Sempre cultivei um certo fascínio por caranguejeiras. Não saberia definir bem o motivo. Aprendi a pegá-las com a mão sem machuca-las e sem irrita-las e deixava-as caminhar sobre a mão e subir pelo braço. Acontece que nas salas de estudo os estudantes dispunham de escrevaninhas com o tampo inclinado sobre o compartimento em que se guardava o material escolar e os livros de uso diário em sala de aula. Bem arrumado o material escolar, sobrava um bom espaço para guardar objetos de uso pessoal. Pois, resolvi instalar um esconderijo naquele espaço e acomodar uma enorme caranguejeira. Os meus colegas, principalmente meus vizinhos, não gostaram nada da ideia. Por um bom tempo nada aconteceu. Quando levantava o tampão para pegar os cadernos, livros e caneta ou lápis para fazer os temas, o máximo que acontecia era a aranha sair do seu esconderijo, e dar uma volta por cima dos livros e cadernos e voltar para o seu canto tranquilo.
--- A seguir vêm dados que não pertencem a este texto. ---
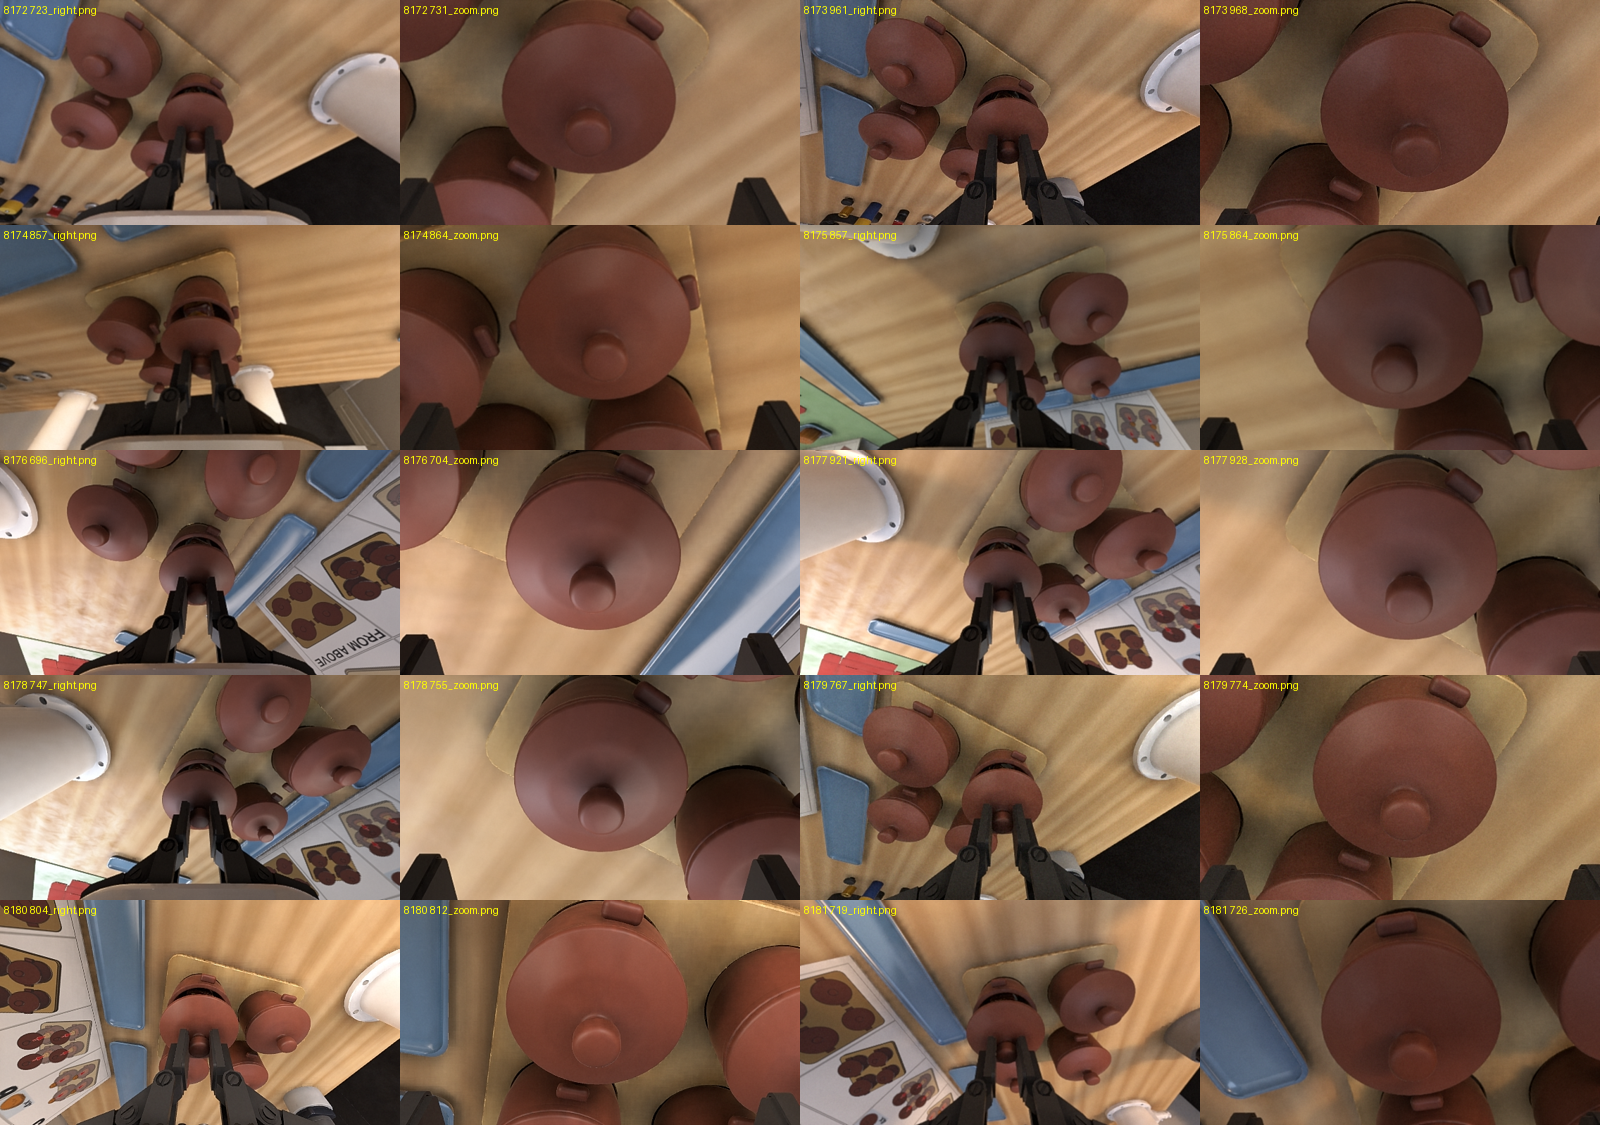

Para alimentá-la bastava um pedacinho de carne. Num dia desses de vento norte, calor abafado, pressão atmosférica baixa, prenúncio de chuva, ao levantar o tampo, a aranha sempre tão pacífica parecia enlouquecida. Saltou para fora, subiu na beirada da escrevaninha e jogou-se nas costas do vizinho da frente. Podem imaginar-se a confusão dentro daquela sala de estudos. Nosso supervisor, o “prefeito”, pulou do estrado no fundo da sala onde estava sentado na sua escrevaninha. O colega quando se deu conta da aranha deu salto e com isso ela caiu no chão, consegui pega-la e leva-la para fora. O “prefeito” que era um homem de bom senso apenas me proibiu abrigar outra aranha dessas na minha escrevaninha e ficou por isso. O cantinho da caranguejeira passou um pouco mais tarde a ser ocupado por uma lagartixa pacífica e totalmente inofensiva.